Photon blockade induced Mott transitions, spin models, and QIP in coupled micro-cavity arrays.

The studies of insulator to superfluid transitions in many body systems and their realization in optical lattices have opened great possibilities for simulating many body systems. It is thus interesting to explore which other systems permit such phases and simulations, especially if the problem of accessibility of the individual sites is not present. Particularly arresting will be to find such phases in a system of photons which, by being non-interacting, are unlikely candidates for the studies of many-body phenomena.

Together with M. Santos(Univ. of Minas Gerais) and S. Bose(UCL) I have managed to show , that a Mott phase can arise in an array of coupled high Q electromagnetic cavities between which photons can hop, when each cavity is coupled to a single two level system. The latter could be an atom or a quantum dot or even a Cooper pair box. In this phase each atom-cavity system has the same integral number of polaritonic (atomic plus photonic) excitations. It occurs for resonant photonic and atomic frequencies when photon blockade provides an effective repulsion between the excitations in each atom-cavity system. Detuning the atomic and photonic frequencies suppresses this repulsion and induces a transition from the Mott phase to a photonic superfluid. We have also shown that for zero detuning, the system can simulate the dynamics of a spin chain with arbitrary number of excitations. This could be used for various quantum information processing

The most promising technologies for implementing these ideas are shown in the illustration above. In the first, an array of coupled defects in a photonic band gap material is shown. These could be doped with single atoms, or quantum dots already existing in the substrate. The second one is showing a series of coupled toroidal microresonators. Here single atoms could be trapped near the surface and coupled with the resonator’s circulating light modes. The third one describes a circuit quantum electrodynamics architecture. There two superconducting charged qubits-Cooper pair boxes-are coupled strongly to a coplanar transmission line resonator.
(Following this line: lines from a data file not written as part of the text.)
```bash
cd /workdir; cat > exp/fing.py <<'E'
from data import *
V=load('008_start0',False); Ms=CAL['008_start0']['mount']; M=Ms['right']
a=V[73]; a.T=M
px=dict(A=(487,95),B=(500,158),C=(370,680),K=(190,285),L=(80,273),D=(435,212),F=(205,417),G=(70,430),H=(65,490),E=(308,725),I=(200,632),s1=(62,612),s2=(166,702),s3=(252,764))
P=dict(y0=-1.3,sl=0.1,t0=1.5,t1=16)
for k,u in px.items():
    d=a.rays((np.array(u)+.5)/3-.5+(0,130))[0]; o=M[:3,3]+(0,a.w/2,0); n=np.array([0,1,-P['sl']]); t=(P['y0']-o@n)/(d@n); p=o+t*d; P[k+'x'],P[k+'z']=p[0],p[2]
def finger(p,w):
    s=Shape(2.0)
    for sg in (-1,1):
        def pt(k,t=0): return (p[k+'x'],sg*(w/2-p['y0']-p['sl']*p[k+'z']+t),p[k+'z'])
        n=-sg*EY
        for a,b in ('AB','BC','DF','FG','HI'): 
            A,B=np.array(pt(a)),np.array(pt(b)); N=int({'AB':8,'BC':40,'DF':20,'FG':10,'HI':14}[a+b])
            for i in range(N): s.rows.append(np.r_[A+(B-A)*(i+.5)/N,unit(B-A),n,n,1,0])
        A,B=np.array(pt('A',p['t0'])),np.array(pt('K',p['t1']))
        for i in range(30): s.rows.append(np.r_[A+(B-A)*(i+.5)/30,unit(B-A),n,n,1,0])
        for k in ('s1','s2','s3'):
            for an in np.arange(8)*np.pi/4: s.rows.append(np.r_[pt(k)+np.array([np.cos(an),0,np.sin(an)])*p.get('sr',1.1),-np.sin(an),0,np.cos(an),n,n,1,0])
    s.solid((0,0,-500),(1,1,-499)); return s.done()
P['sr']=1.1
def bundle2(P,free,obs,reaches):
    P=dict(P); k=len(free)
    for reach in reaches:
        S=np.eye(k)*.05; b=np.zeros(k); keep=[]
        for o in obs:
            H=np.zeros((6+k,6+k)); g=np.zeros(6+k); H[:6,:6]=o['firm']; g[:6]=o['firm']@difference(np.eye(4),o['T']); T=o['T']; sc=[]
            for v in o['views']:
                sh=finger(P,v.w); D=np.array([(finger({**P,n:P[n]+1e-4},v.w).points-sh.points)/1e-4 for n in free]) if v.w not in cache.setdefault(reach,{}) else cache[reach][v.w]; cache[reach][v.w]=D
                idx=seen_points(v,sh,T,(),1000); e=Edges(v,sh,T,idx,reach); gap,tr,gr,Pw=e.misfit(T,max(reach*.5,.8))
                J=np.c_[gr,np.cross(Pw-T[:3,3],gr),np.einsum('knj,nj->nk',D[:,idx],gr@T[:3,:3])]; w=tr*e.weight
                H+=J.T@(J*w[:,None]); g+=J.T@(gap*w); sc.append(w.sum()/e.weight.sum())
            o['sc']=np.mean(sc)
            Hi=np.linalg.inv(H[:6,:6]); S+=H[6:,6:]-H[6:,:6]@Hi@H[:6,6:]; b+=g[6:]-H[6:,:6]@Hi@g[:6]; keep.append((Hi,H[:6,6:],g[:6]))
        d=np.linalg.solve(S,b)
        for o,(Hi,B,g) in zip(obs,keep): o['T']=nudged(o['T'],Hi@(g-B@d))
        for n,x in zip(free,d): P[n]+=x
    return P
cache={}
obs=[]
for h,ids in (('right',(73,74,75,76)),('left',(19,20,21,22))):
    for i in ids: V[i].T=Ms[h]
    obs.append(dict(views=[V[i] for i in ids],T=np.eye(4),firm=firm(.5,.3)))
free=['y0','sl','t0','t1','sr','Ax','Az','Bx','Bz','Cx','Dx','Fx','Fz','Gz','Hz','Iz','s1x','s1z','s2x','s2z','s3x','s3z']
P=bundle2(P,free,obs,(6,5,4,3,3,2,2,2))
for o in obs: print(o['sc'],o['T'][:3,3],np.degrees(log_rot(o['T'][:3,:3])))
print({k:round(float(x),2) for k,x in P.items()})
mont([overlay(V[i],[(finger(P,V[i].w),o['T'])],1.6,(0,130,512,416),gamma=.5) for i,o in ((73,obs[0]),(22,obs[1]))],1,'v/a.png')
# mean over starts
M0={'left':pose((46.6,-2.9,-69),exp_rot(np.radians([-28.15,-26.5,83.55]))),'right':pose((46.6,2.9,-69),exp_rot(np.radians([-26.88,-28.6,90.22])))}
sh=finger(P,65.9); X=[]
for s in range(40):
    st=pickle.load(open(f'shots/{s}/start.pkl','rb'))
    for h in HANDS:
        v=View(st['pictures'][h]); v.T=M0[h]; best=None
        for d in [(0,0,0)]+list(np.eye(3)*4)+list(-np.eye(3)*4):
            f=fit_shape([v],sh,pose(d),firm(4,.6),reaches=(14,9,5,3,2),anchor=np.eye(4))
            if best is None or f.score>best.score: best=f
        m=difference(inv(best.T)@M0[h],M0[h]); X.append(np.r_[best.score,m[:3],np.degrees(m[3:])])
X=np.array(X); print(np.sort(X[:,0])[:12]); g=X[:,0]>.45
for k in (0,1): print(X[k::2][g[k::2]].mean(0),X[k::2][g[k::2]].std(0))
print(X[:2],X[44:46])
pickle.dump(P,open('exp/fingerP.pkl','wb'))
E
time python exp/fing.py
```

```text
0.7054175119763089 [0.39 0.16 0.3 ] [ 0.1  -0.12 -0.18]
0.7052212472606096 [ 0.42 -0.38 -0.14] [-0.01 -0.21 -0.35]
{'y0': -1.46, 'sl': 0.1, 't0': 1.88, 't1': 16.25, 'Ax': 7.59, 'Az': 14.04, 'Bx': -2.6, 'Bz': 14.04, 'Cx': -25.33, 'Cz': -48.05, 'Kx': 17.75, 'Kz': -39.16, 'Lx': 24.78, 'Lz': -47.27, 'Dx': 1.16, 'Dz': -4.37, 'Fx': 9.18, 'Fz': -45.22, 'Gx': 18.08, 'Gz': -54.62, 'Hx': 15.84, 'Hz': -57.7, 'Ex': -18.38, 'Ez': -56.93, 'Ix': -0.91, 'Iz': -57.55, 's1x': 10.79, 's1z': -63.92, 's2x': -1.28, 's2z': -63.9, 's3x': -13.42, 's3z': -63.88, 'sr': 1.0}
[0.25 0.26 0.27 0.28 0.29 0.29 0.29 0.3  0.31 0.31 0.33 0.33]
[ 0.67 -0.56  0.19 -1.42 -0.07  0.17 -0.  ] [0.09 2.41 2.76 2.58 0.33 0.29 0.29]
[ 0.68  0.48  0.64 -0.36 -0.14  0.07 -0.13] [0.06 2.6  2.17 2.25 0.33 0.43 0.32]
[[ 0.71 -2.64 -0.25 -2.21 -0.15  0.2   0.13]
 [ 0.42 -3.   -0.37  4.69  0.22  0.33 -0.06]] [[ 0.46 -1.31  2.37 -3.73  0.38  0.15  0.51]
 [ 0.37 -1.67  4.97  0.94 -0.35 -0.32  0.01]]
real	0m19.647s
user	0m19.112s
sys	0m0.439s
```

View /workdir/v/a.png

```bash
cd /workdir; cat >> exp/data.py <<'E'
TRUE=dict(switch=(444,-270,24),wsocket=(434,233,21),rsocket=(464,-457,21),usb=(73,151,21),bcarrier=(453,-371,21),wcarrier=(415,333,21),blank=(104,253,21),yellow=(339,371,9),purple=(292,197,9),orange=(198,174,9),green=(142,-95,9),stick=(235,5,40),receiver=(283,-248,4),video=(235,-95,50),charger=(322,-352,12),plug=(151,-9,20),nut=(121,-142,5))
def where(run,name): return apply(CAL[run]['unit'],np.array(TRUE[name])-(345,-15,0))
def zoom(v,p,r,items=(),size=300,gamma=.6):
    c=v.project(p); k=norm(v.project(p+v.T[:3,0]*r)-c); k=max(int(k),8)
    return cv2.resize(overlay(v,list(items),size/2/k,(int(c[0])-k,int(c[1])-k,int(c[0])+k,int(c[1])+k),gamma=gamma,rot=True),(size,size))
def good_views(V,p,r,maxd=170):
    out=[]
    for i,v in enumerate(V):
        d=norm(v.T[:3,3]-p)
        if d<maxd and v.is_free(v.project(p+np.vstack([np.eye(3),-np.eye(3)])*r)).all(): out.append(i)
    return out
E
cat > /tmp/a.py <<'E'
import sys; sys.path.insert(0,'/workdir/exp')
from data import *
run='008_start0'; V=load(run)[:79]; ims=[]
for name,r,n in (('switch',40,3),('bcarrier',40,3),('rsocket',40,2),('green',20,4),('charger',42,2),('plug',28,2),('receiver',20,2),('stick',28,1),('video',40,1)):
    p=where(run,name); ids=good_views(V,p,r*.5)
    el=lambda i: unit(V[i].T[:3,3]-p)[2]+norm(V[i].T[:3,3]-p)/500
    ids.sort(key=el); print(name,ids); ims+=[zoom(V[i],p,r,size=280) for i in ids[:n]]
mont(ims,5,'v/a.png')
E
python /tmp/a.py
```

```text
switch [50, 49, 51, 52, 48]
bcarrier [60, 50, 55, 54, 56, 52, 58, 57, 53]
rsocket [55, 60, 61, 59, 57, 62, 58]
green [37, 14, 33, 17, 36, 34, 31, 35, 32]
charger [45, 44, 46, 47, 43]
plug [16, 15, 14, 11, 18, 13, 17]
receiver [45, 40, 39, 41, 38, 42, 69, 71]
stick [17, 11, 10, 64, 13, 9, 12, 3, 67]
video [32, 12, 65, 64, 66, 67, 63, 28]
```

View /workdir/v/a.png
Photon blockade induced Mott transitions and XY spin models in coupled cavity arrays.

quant-ph/0606159 also in  Phys. Rev. A (Rap. Com.) vol. 76, 031805 (2007)

Presentation on the above work

Media coverage

This work was the subject of an exclusive feature article in New Scientist, 13 January 2007, p. 42, by Mark Buchanan entitled

‘Engaging photons in light conversation’

It has also appeared in the news section of the

UK Quantum Information Processing Interdisciplinary Research Collaboration (QIPIRC)

Reproducing spin lattice models in strongly coupled atom-cavity systems

http://arxiv.org/abs/0802.0488

 In an array of coupled cavities where the cavities are doped with an atomic V-system, and the two excited levels couple to cavity photons of different polarizations, we show how to construct various spin models employed in characterizing phenomena in condensed matter physics, such as the spin-1/2 Ising, XX, Heisenberg, and XXZ models. The ability to construct networks of arbitrary geometry also allows for the simulation of topological effects. By tuning the number of excitations present, the dimension of the spin to be simulated can be controlled, and mixtures of different spin types produced. The facility of single-site addressing, the use of only the natural hopping photon dynamics without external fields, and the recent experimental advances towards strong coupling, makes the prospect of using these arrays as efficient quantum simulators promising.

http://arxiv.org/abs/0712.2413

We propose a scheme to generate two-photon polarization entangled states with a coupled system of two cavities. In our scheme, two cavity photons are mediated by the direct inter-cavity coupling, while atoms introduced into the cavities simply play the role of generating and probing them. In virtue of the high efficiency of atomic state measurement, this method enables the realization of a heralded entanglement source, which greatly facilitates

quantum communication and quantum computation based on single photons.

Simulation of high-spin Heisenberg chains in coupled cavities 

http://arxiv.org/abs/0802.3365

We propose a scheme to realize the antiferromagnetic Heisenberg model of any spin in an array of coupled cavities. Our scheme is based on a fixed number of atoms confined in each cavity and collectively applied constant laser fields, and is in a regime where both atomic and cavity excitations are suppressed. It is shown that as well as optically controlling the effective spin-chain Hamiltonian, it is also possible to engineer the magnitude of the spin. Our scheme would open up an unprecedented way to simulate otherwise intractable high-spin problems in many-body physics.

Steady state entanglement between distant hybrid light-matter qubits under classical driving

http://arxiv.org/abs/0711.1830

 We study the case of two polaritonic qubits localized in two separate cavities coupled by a fiber/additional cavity. We show that surprisingly enough, even a coherent classical pump in the intermediate cavity/fiber can lead to the creation of entanglement between the two ends in the steady state. The stationary nature of this entanglement and its survival under dissipation opens possibilities for its production under realistic laboratory conditions. To facilitate the verification of the entanglement in an experiment we also construct the relevant entanglement witness measurable by accessing only a few local variables of each polaritonic qubit.